Özetle, Berlin’de 100 uluslararası konuşmacı tarafından çeşitli politikalar sunuldu; 60 somut başarılı uygulama tanıtıldı. OECD, FAO, Avrupa Komisyonu ve Uluslararası Enerji Ajansı kendi düzenledikleri çalıştaylarla zirveye katıldı.
Küresel Biyoekonomi Zirvesi, karar alıcılar ve önde gelen biyoekonomi uzmanları için bir birlikte çalışma platformu oluşturdu. Eylül 2015’de kabul edilen Sürdürülenbilir Kalkınma Hedefleri doğrultusunda, Zirve biyoekonominin sürdürülebilir kalkınmaya ve yeşil büyümeye katkıda bulunmasını sağlayacak süreci başlatacak çok taraflı bir gündemi hayata geçirmeyi hedef olarak benimsedi.
Zirvenin ana sonuçlarından biri, Uluslararsı Danışma Komitesi’nin kaleme aldığı bildirge oldu.
- C. Gıda, Tarım ve Hayvancılık Bakanlığı’ndan Genel Müdür Masum Burak’ın da aralarında bulunduğu 15 uzman, sürdürülebilir biyoekonomi için küresel siyaset gündeminin 5 öncelik alanını belirledi.
1) Yenilenebilir kaynaklar kullanmak, gıda güvenliğini sağlamak ve eko sistemleri korumak.
2) Biyoekonominin Sürdürülebilir Kalkınma Hedefleri’ne katkılarını ölçülebilir hale getirmek.
3) Ekonomik ve bilimsel işbirliğini teşvik etmek.
4) Eğitim, ortak öğrenme ve diyalogu artırmak.
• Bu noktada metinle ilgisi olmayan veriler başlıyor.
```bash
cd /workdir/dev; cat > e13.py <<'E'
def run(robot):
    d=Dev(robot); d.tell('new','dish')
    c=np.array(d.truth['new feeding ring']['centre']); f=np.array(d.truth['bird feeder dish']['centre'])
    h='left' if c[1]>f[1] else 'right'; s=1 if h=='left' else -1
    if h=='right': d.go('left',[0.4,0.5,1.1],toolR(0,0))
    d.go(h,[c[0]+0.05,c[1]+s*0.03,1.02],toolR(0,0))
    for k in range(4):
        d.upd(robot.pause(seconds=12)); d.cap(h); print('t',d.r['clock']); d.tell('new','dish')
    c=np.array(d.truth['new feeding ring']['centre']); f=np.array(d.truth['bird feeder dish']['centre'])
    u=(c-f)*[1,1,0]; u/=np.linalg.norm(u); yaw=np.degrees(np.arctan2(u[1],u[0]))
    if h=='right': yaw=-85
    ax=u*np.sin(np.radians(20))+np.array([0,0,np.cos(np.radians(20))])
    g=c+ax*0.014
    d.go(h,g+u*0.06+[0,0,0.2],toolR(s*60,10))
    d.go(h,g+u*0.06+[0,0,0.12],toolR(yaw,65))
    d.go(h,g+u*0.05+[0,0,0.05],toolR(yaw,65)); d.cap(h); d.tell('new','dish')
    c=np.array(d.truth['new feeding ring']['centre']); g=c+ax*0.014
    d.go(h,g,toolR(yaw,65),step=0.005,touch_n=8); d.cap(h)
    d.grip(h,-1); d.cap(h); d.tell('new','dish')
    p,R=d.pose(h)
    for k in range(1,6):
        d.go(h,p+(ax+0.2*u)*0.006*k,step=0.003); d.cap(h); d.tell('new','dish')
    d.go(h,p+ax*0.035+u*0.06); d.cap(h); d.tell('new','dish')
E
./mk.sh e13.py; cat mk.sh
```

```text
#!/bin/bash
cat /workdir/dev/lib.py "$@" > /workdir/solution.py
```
5) COP21, Sürdürülebilir Kalkınma Hedefleri ve ticaret ile ilgili küresel müzakelerde bir bütün olarak biyoekonominin dikkate alınmasını sağlamak.
Prof. von Braun ile eşbaşkanlığını üstlendiğim açılış oturumunda katılımcılar bu beş öncelik alanının takibinde Biyoekonomi Konseyi’nin rolü üzerinde durdular. Ayrıca rekabetçi ve topluma mal olmuş biyo-temelli ekonomi için ideal ekonomik ve siyasal bir çerçeve koşullarının yaratılması gerektiği ve bir sonraki zirvenin iki yıl içinde gerçekleştirilmesi ifade edildi.